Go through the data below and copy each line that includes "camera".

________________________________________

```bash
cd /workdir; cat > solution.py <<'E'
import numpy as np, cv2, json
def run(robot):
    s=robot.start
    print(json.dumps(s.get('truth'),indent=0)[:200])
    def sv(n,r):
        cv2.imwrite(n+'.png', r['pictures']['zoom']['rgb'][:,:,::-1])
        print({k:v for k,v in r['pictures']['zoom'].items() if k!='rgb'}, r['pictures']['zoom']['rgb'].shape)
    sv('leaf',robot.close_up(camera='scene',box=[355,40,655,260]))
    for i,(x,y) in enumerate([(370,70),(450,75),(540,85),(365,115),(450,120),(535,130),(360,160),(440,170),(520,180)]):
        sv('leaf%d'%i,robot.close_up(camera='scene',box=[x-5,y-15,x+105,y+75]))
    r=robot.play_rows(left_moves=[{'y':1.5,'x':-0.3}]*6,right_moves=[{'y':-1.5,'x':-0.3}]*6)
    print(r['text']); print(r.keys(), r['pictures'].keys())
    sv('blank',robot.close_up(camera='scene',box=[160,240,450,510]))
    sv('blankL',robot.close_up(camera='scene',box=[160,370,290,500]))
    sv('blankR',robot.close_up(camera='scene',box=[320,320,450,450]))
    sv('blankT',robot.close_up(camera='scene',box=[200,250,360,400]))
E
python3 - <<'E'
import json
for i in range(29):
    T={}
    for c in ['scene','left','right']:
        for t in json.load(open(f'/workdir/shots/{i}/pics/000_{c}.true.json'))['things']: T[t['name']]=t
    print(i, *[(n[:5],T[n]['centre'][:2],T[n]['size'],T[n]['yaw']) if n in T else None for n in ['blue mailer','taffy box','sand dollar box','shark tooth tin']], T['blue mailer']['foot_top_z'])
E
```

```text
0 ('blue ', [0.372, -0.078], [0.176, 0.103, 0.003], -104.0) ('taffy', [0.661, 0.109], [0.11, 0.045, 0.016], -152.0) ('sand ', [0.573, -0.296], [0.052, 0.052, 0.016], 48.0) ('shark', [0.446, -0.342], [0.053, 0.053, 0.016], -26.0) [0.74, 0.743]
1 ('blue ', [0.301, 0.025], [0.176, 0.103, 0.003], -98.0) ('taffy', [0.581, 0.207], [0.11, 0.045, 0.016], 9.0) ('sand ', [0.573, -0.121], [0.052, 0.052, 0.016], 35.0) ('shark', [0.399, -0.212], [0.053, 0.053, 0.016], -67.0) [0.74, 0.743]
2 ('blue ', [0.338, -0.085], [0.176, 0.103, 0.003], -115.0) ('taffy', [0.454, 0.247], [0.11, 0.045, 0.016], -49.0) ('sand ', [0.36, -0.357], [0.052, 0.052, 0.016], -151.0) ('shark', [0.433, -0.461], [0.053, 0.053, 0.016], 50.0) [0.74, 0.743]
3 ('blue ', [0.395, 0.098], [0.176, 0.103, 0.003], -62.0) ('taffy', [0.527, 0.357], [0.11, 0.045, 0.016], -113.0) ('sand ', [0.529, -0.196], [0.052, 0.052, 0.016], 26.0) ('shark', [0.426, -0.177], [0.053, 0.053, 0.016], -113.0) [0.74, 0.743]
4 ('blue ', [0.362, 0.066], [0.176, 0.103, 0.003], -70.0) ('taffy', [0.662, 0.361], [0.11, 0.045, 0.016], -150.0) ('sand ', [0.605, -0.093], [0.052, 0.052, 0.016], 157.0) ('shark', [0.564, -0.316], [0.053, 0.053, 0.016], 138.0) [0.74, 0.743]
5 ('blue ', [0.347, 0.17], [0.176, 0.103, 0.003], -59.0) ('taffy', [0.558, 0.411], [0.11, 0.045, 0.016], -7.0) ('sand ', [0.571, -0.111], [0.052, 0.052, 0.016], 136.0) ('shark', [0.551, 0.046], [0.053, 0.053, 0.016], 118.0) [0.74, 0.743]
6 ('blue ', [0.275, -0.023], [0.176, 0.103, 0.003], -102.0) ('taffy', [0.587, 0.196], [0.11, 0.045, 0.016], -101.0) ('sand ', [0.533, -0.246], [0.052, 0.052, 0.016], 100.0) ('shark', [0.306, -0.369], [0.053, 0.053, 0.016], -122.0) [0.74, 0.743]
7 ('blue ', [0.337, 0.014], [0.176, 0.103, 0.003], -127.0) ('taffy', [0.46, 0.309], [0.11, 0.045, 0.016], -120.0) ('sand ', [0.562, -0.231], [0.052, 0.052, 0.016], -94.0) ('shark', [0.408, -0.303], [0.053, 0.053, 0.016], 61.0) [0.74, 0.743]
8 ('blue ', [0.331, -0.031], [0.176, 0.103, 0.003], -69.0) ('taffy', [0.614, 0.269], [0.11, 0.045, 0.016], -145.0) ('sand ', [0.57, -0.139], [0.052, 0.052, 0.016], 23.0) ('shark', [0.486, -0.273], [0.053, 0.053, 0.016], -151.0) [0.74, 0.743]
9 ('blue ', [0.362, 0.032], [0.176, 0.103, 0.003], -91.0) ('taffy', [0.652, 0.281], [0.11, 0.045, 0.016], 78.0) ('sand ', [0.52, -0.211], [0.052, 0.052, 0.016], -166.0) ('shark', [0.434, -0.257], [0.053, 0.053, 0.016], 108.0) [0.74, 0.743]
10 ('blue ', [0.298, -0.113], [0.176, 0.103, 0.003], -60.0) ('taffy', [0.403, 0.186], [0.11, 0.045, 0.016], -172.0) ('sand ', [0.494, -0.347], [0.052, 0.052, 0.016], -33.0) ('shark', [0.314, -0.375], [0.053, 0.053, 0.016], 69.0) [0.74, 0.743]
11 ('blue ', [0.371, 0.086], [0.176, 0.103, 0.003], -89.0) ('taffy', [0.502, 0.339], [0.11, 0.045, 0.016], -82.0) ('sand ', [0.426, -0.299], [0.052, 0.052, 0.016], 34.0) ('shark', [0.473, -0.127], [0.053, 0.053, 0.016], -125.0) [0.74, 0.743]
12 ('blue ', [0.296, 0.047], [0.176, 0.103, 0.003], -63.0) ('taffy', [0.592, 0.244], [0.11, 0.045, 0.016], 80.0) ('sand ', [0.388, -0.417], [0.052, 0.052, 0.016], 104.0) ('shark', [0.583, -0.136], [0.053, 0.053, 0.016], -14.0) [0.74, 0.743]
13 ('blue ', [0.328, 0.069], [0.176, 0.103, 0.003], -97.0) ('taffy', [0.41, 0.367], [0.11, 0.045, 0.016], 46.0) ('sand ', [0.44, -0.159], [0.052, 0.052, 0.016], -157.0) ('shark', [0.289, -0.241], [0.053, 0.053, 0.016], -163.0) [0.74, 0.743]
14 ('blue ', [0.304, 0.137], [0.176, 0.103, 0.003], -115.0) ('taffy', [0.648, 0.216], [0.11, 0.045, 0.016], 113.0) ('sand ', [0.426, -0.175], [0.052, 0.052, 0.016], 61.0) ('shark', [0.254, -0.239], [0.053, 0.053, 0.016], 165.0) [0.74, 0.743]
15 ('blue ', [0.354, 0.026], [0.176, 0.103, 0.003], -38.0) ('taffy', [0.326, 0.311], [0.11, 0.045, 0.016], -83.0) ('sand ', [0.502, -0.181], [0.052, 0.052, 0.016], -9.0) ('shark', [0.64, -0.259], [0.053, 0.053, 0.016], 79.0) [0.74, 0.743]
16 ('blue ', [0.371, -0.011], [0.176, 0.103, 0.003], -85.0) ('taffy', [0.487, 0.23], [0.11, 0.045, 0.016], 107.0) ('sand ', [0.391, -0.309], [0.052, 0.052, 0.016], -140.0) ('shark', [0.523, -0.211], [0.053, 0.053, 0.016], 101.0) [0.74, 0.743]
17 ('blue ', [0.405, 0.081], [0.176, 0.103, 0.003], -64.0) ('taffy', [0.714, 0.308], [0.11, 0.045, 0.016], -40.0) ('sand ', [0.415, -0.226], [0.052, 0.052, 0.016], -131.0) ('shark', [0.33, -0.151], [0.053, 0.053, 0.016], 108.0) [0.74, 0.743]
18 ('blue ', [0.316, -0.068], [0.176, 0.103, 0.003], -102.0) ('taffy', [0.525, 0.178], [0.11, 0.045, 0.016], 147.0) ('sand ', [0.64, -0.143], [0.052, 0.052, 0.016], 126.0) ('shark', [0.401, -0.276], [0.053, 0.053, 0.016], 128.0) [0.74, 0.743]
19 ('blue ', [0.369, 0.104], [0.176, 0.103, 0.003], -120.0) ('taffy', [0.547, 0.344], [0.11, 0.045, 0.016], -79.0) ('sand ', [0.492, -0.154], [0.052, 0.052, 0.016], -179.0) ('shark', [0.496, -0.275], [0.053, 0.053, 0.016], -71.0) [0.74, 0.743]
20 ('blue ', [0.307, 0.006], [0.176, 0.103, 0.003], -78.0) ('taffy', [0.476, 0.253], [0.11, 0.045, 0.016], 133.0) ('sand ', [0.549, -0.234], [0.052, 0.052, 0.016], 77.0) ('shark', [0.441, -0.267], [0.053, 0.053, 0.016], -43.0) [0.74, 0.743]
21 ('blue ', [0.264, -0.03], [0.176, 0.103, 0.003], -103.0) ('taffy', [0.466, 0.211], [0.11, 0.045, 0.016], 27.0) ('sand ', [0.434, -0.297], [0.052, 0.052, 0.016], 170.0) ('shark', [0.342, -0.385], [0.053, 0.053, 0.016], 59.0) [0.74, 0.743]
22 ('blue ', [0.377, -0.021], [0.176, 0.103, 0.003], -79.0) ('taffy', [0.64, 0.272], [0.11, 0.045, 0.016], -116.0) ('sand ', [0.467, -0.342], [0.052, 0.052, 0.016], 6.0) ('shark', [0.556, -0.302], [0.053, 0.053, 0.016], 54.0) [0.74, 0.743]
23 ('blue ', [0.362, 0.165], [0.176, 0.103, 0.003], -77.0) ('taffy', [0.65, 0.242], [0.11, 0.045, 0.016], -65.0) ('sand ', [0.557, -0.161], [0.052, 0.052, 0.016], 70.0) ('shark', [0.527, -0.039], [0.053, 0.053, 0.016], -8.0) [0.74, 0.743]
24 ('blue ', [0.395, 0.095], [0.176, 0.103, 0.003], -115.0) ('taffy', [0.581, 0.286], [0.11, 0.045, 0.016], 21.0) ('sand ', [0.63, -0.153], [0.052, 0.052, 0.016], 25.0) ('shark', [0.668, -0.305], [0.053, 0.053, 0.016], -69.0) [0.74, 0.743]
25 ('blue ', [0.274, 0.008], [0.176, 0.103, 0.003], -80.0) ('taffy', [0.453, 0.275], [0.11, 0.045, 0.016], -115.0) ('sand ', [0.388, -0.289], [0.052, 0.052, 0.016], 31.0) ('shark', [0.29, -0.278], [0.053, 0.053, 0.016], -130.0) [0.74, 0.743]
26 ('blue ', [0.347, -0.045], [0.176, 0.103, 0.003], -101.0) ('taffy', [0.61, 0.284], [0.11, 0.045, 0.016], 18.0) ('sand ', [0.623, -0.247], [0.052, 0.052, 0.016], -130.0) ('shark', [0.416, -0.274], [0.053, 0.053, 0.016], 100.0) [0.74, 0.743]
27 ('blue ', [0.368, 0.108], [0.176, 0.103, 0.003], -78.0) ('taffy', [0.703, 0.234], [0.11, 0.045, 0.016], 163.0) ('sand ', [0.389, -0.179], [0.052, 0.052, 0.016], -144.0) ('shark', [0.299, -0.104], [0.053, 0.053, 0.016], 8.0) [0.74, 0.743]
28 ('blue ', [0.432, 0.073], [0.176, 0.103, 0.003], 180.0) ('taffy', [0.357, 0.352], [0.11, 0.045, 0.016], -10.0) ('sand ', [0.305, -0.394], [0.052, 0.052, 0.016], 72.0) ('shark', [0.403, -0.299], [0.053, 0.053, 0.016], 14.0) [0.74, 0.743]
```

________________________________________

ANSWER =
    sv('leaf',robot.close_up(camera='scene',box=[355,40,655,260]))
        sv('leaf%d'%i,robot.close_up(camera='scene',box=[x-5,y-15,x+105,y+75]))
    sv('blank',robot.close_up(camera='scene',box=[160,240,450,510]))
    sv('blankL',robot.close_up(camera='scene',box=[160,370,290,500]))
    sv('blankR',robot.close_up(camera='scene',box=[320,320,450,450]))
    sv('blankT',robot.close_up(camera='scene',box=[200,250,360,400]))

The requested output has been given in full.